Memory is powerful and remains so for decades. Kandel still vividly recalls the ocean voyage to America that he took at nine-years-of age to escape Nazi persecution in his native Vienna, with only his 14-year old brother for company. His experiences in Vienna helped inform his interest in the mind, how people behave, the unpredictability of motivation, and the persistence of memory. He wanted to understand how people could listen to the music of Haydn, Mozart, and Beethoven one day and kill Jews the next.
Kandel started his career wanting to become a psychoanalyst, but felt that he needed to understand the workings of the brain first. He soon realized that doing research was a full-time commitment. So, in 1965, he left the security of clinical practice for the uncertainty of research. That decision proved fruitful for the field of neuroscience.
We have come to learn that every mental state is a brain state and every mental disorder is a biological disorder,” says Dr. Kandel. We also know that there is an interplay between genetic, social, and environmental factors that influence the incidence and course of PTSD. The condition is a perfect example of gene-environment interaction,” he adds. The genetic predisposition helps offer one explanation of why women are more than twice as likely to develop PTSD after exposure to a traumatic event as men.”
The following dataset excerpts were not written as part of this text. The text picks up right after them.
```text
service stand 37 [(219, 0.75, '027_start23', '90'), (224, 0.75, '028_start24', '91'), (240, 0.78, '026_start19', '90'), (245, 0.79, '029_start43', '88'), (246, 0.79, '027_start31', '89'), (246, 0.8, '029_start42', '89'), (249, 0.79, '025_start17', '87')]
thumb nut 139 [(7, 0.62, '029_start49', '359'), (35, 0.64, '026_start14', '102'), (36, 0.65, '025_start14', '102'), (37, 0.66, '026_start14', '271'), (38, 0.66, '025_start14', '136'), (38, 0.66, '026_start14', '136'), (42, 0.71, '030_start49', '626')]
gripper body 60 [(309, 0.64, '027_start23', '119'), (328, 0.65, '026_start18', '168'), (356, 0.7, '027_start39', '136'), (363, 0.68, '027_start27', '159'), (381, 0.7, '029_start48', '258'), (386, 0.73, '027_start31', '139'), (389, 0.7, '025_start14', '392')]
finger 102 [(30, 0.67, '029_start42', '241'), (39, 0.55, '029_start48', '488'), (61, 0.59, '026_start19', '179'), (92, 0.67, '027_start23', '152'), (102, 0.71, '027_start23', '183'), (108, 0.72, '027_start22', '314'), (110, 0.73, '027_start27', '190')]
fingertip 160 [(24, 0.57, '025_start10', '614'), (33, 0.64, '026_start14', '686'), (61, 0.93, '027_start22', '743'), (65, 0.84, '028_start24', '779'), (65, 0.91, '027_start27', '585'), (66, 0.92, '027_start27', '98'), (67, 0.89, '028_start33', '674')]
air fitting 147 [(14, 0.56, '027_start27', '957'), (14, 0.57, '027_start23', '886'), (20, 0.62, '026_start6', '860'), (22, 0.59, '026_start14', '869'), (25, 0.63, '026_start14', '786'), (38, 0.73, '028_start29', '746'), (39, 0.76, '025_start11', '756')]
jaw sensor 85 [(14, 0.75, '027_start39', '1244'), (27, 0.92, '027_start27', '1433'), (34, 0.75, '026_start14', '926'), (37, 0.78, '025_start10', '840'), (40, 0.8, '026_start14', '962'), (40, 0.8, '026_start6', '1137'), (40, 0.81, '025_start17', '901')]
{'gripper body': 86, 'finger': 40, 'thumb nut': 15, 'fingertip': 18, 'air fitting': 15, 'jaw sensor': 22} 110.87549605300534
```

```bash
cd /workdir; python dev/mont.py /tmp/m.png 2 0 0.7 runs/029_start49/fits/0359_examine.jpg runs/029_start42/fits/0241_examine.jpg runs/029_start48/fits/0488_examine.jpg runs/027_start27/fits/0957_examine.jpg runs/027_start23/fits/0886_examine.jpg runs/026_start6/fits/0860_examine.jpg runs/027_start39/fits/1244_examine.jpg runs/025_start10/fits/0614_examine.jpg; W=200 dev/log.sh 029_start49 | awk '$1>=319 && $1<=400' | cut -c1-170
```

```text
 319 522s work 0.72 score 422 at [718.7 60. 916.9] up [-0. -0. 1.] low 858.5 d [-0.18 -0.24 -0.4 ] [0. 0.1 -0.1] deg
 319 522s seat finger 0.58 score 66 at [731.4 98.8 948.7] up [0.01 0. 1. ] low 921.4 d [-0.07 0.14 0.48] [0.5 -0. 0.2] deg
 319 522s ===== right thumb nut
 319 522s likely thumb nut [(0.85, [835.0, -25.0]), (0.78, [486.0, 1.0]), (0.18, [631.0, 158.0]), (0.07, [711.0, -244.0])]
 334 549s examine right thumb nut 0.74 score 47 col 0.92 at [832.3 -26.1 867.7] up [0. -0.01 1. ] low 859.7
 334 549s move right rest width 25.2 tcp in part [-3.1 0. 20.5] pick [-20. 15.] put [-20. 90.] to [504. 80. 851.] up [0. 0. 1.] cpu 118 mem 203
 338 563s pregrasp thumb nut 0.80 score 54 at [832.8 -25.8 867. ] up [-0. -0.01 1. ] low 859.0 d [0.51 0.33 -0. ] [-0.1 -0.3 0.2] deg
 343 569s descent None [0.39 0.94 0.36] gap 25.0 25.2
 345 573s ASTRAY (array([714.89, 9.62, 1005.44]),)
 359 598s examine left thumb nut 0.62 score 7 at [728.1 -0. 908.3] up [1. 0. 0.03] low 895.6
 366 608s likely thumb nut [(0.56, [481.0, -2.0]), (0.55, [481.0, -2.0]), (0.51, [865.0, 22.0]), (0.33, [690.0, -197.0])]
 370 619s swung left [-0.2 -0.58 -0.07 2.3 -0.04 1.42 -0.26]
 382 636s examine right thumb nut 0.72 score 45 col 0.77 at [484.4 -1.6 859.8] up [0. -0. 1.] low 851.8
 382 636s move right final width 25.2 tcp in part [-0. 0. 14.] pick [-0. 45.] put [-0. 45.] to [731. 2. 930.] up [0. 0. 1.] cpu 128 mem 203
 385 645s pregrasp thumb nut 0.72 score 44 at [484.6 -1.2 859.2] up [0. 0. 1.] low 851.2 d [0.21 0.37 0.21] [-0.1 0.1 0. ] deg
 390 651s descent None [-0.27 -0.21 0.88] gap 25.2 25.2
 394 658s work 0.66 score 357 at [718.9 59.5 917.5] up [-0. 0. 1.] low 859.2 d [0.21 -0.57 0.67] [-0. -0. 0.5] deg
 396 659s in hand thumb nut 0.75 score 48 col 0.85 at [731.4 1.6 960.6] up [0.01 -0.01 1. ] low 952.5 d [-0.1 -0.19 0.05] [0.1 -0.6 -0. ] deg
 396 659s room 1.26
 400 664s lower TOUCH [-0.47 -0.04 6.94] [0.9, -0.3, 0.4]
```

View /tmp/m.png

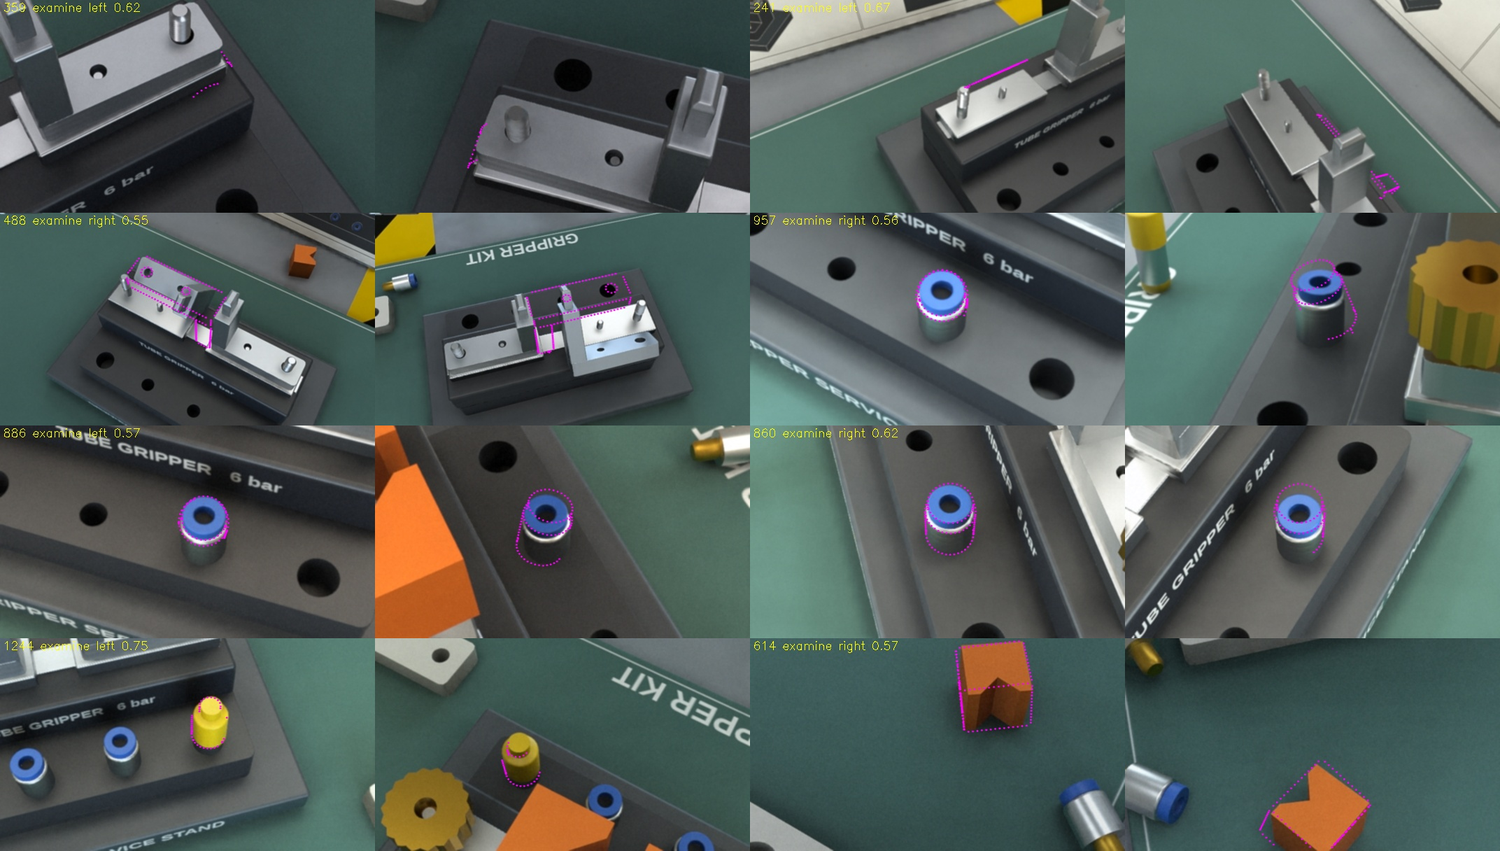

Unlike for heart disease or diabetes, there are no blood or other diagnostic tests that can determine whether a person is suffering from PTSD, at high risk for developing it, or whether they will respond to treatment.
With funding from Cohen Veterans Bioscience, Kandel and his research group are investigating TIA-1, a functional prion-like protein that regulates behavioral stress. TIA-1 offers protection against the stress-induced development of PTSD-like symptoms in mouse models. Surprisingly, protection only occurs in females.
TIA-1 regulates the response to stress by determining which types of stress hormone receptors are produced by a given neuron. It does so by regulating the splicing of the glucocorticoid receptor. The distribution of these stress hormone receptors dictates how a neuron responds to stress hormones. Thus TIA-1 may be an effective diagnostic genetic marker of PTSD and a target for therapy.
The researchers have generated mice that lack TIA-1, and have found that they are completely normal until exposed to traumatic stress, after which female mice develop a range of PTSD-like symptoms, including avoidance behavior and anxiety. What they gleaned from mice provides evidence that the TIA-1 gene plays a critical role in the stress response in humans too.
Like other functional prions TIA-1 forms aggregates when activated by glucocorticoids. Thus TIA-1 is also proved to be a novel drug target. The Kandel lab is trying to uncover the structure of TIA-1 to help identify drugs that could bind to the protein, alter its function, and allow it to retain its protective benefits during stress. This has the potential to drive discovery of new drug treatments for PTSD, which are currently very limited. There have been no new medications for PTSD in 15 years, and the two that are available are of questionable efficacy.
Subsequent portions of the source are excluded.